En una escena calcada, más adelante, en Ciudad Neza, un niño juega de la misma forma, con
un vestido de astronauta mucho menos elaborado, hecho con una cubeta rota, sobre los
charcos lodosos que reflejan otro cielo. El espejo lo dice todo en el lenguaje cinematográfico:
como arriba, también abajo; los niños sueñan en todas partes y, aunque nazcan en situaciones
diametralmente opuestas, fueron hijos de madres prisioneras y serán, como sus padres, los
que podrán huir y surcar los cielos, hombres y astronautas.
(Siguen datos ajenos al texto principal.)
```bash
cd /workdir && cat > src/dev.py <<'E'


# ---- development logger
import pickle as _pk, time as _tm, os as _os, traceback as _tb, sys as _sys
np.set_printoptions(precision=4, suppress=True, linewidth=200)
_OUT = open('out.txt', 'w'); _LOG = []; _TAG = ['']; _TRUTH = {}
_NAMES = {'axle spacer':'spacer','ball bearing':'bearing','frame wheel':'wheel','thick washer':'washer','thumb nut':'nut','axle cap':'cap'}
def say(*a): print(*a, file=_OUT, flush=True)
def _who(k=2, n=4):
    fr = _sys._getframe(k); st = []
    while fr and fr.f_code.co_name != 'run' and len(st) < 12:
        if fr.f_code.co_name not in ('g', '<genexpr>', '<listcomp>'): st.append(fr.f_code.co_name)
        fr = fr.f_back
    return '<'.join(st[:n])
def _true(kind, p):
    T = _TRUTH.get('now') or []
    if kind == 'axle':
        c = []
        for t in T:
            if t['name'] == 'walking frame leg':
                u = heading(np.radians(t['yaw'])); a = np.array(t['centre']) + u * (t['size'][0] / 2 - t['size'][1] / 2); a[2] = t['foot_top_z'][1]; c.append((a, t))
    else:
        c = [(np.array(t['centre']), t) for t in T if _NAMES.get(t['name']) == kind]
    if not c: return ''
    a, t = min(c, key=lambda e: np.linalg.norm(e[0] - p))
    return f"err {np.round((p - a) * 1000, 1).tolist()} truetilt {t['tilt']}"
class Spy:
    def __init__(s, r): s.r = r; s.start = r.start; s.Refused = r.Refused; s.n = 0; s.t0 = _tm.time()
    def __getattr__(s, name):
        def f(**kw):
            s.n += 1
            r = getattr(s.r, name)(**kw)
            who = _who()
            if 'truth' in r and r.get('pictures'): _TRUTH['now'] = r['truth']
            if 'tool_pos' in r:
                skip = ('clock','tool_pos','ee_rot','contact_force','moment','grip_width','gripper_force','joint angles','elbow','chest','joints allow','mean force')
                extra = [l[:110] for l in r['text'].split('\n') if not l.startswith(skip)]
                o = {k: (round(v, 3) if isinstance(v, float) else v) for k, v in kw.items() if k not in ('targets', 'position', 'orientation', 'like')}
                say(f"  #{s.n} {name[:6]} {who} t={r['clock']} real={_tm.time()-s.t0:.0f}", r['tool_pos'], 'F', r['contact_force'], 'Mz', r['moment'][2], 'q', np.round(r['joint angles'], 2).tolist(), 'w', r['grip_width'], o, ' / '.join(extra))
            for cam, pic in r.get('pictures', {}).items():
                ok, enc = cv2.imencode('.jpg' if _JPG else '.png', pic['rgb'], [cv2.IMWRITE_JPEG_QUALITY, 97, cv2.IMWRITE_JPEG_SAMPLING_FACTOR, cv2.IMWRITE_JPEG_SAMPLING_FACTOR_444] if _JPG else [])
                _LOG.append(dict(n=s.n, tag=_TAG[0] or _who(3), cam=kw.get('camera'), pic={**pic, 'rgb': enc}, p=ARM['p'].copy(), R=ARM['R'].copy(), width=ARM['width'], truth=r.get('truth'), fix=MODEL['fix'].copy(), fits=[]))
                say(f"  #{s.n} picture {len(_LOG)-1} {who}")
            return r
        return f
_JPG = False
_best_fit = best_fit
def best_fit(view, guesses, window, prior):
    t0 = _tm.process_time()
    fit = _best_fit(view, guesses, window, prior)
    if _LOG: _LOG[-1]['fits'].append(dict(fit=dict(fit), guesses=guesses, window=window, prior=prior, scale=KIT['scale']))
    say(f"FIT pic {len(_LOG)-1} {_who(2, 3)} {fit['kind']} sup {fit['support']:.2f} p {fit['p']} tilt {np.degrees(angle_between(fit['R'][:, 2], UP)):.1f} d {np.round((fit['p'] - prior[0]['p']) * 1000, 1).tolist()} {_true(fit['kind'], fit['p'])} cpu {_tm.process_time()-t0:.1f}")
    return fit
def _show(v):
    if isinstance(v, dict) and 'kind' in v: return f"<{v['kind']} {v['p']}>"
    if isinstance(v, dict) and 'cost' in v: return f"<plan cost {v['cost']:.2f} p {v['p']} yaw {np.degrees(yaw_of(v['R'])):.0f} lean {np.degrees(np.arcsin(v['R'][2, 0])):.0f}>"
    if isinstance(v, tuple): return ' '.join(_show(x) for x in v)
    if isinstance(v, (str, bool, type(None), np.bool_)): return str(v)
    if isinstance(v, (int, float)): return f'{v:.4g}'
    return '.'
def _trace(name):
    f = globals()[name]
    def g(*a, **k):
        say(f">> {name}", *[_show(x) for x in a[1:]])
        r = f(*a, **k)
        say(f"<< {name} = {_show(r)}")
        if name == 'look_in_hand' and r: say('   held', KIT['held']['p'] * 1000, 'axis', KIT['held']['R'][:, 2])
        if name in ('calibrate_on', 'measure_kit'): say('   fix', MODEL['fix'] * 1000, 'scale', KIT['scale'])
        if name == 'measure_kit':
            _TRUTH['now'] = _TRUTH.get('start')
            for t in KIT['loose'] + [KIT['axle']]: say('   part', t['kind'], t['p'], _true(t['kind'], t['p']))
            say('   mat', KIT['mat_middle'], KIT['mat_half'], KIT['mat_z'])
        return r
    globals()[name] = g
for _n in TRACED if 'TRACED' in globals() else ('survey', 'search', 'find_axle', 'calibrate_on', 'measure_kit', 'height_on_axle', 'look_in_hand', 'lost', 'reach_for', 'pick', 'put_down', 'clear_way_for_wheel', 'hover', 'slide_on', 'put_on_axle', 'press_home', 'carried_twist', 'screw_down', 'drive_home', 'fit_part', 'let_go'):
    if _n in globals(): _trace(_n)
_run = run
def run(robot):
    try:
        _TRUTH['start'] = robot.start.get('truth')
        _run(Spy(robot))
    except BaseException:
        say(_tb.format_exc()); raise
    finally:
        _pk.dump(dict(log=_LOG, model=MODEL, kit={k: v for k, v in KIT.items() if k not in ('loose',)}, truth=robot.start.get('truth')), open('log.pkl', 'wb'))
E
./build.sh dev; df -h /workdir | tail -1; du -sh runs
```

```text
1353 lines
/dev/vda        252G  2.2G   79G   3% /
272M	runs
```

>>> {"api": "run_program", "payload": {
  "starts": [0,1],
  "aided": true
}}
Cuando corre la sangre del Halconazo sobre las banquetas, en las tiendas, sobre el pavimento
de la Ciudad, se rompe la fuente de Cleo y vemos, nuevamente, en la simetría del agua, el
binomio de vida y muerte, destrucción y creación, violencia y procreación. Ahí, un acto de
amor se convierte en una prisión, en algo coercitivo, en una violencia: “No me busques o te
parto tu madre a ti y a tu pinche criaturita”. Fermín pudo haberle disparado a Cleo en ese
momento, acabar la violencia con más violencia.

En ese momento, Fermín porta la misma camiseta que tenía cuando lo vemos llevar a Cleo a la
cama. Una camiseta con un corazón que reza, insidiosamente, “Amor es…”. En ese momento
Fermín es el mismo, simétricamente, que la amó: un ser tierno entre sus brazos que está
dispuesto a demostrar su fortaleza física en proezas marciales gratuitas. En ese momento,
Fermín riega sangre y ella entra en labor con la fuente rota. La violencia de Fermín tiene
muchas aristas y muchas consecuencias, pero, sobre todo, muestra el eterno retorno de un
ciclo posible en el que todos parecen atrapados: si nace niña podrá regar otros pisos con
líquido amniótico, si nace niño podrá regar otros pisos con sangre.